Sudah menjadi adab dan lumrah bahwasanya adanya ijazah daripada guru kepada murid-murid terhadap ilmu dan kitab-kitab yang mereka kaji. Sehingga hingga saat ini, seluruh kitab turot (baik kitab-kitab tauhid, fiqh, hadits)  kesemuanya memiliki rantai ijazah yang sampai kepada mualif (penulis) dan terus riwayatnya kepada Rasulillah. Semisal al Muwatho’, kitab hadits pertama yang ditulis Imam Malik rahimahullah, al-Muwatho’, maka Imam As-Syafi’i sebagai murid dari Imam Malik menerima ijazah kitab hadits tersebut daripada gurunya dan mengijazahkan kembali kepada murid-muridnya yang bermuwajahah (berhadapan) langsung dgn beliau . Begitu juga Imam Bukhori yang mengajarkan Shahih Bukhori-nya kepada seluruh muridnya. Sedangkan Imam Bukhori sendiri adalah penerima hadits dari penutur dan periwayat hadits dari rasulullah secara langsung.

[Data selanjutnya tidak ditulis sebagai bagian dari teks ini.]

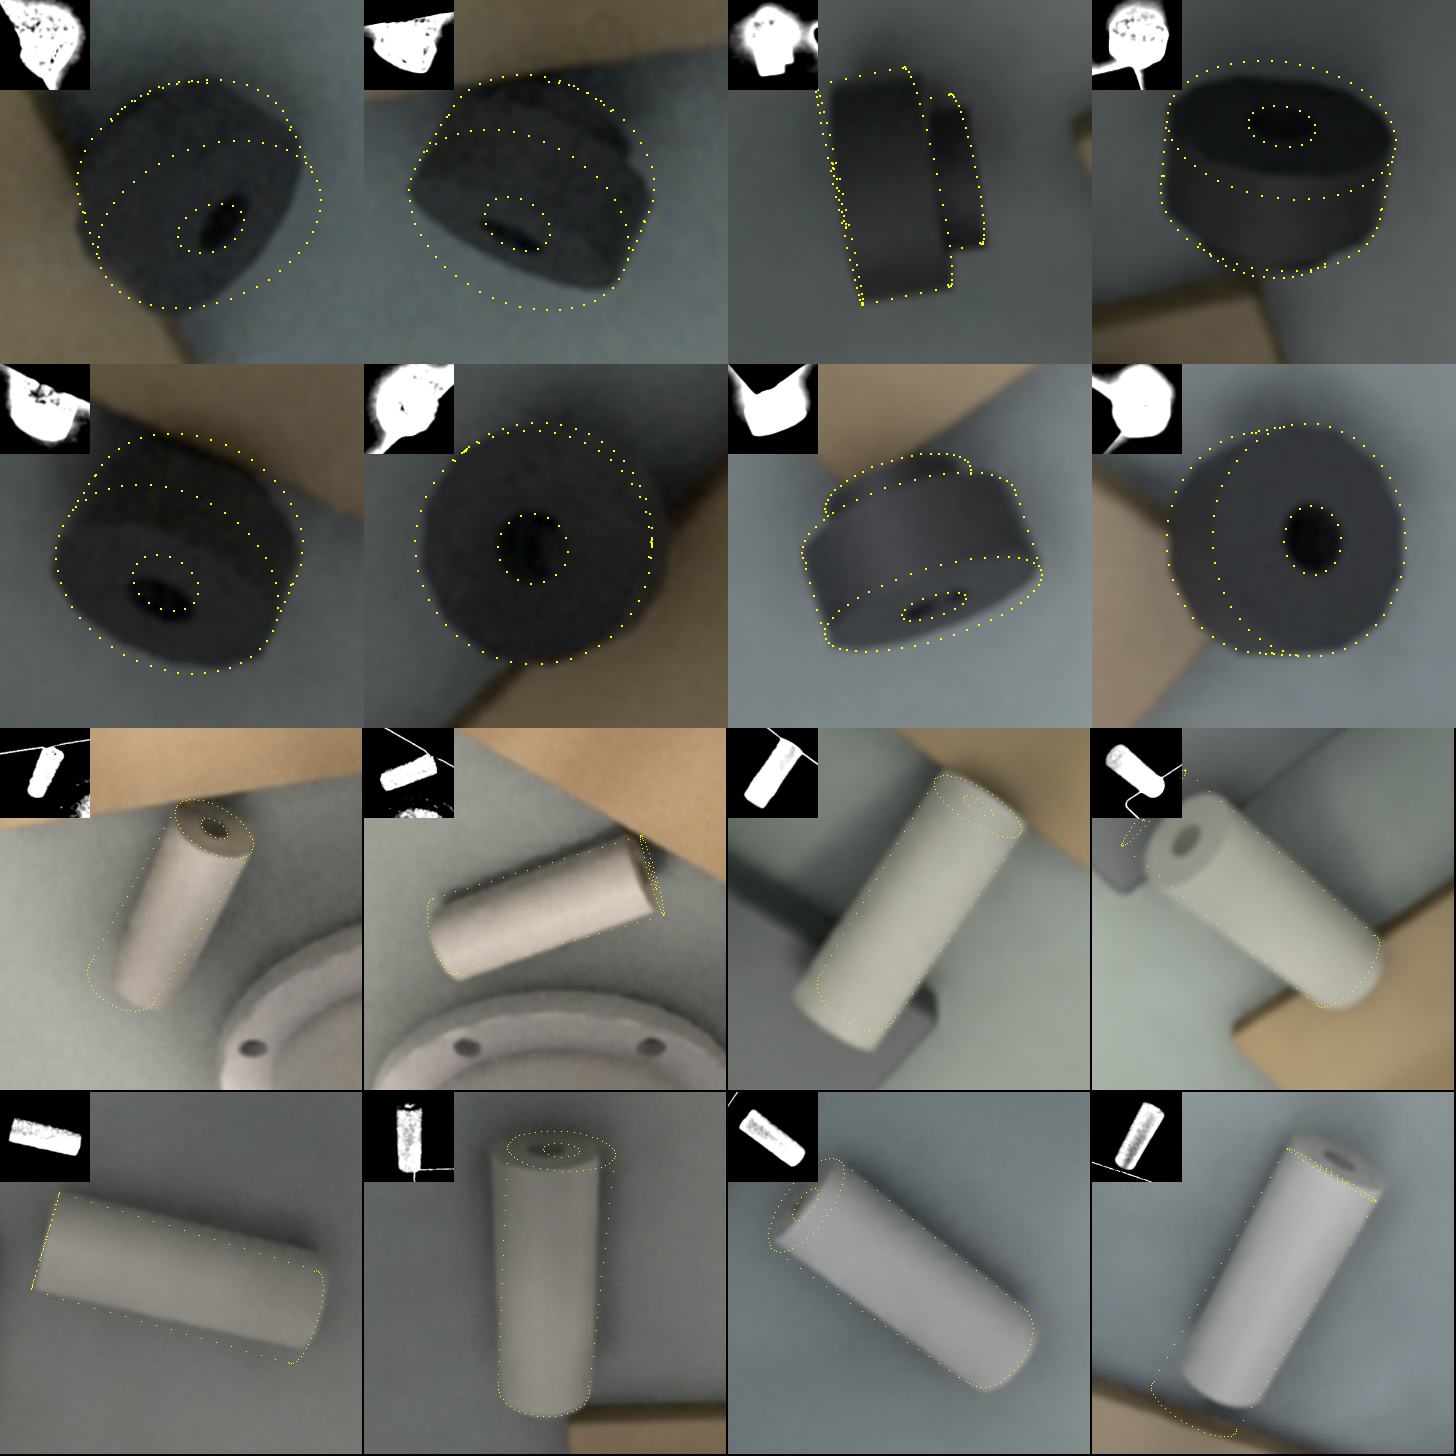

Asy-Syaikh as-Sayyid Yusuf Bakhour al-Hasani menyampaikan bahwa: “Maksud dari pengijazahan sanad itu adalah agar kamu menghafazh bukan sekadar untuk meriwayatkan tetapi juga untuk meneladani orang yang kamu mengambil sanad daripadanya, dan orang yang kamu ambil sanadnya itu juga meneladani orang yang di atas di mana dia mengambil sanad daripadanya dan begitulah seterusnya hingga berujung kepada kamu meneladani Rasulullah shallallahu ‘alaihi wasallam. Dengan demikian, keterjagaan al-Qur’an itu benar-benar sempurna baik secara lafazh, makna dan pengamalan“

Menjadi tidak mengherankan, para pewaris ilmu yang jelas gurunya memiliki pemahaman dan pengamalan sunnah yang lurus, tidak berlainan haluan dengan para salaf, serta jauh dari akhlak dan justifikasi sepihak terhadap berbagai persoalan yang terjadi di masyarakat. Sangat berbeda jika seseorang belajar dari orang atau ulama (katakan saja begitu) yang tidak memiliki guru yang bersilsilah hingga tersambung kepada Rasulillah, maka akan tercermin dari fatwa, pengamalan, egoisme, dan akhlaknya yang buruk. Sikap mudah mengkafirkan (takfir), menyesatkan (tadhlil), dan membid’ahkan golongan selain pendapatnya adalah ciri yang mudah diidentifikasi dari golongan yang tidak jelas silsilah ilmiah keilmuannya. Tidak heran jika kita melihat silsilah ilmu mereka akan berhenti kepada satu orang ulama saja. Mereka berhujah, ‘kembali kepada Al-Quran dan hadits’, tetapi mengabaikan sanad ilmu sehingga tertutuplah mata hati mereka dalam memahami kandungan agama, bahkan bisa menghujat para imam madzhab, menghujat para ulama, memodifikasi kitab, dan paling berbahaya mereka pun mengatasnamakan diri sebagai pengikut salaf dan golongan ahlus-sunnah. Semua ini terjadi karena tidak adanya adab dalam menuntut ilmu, salah satunya tidak mengambil pemahaman dari guru yang bersambung silsilah ilmunya kepada Rasulillah.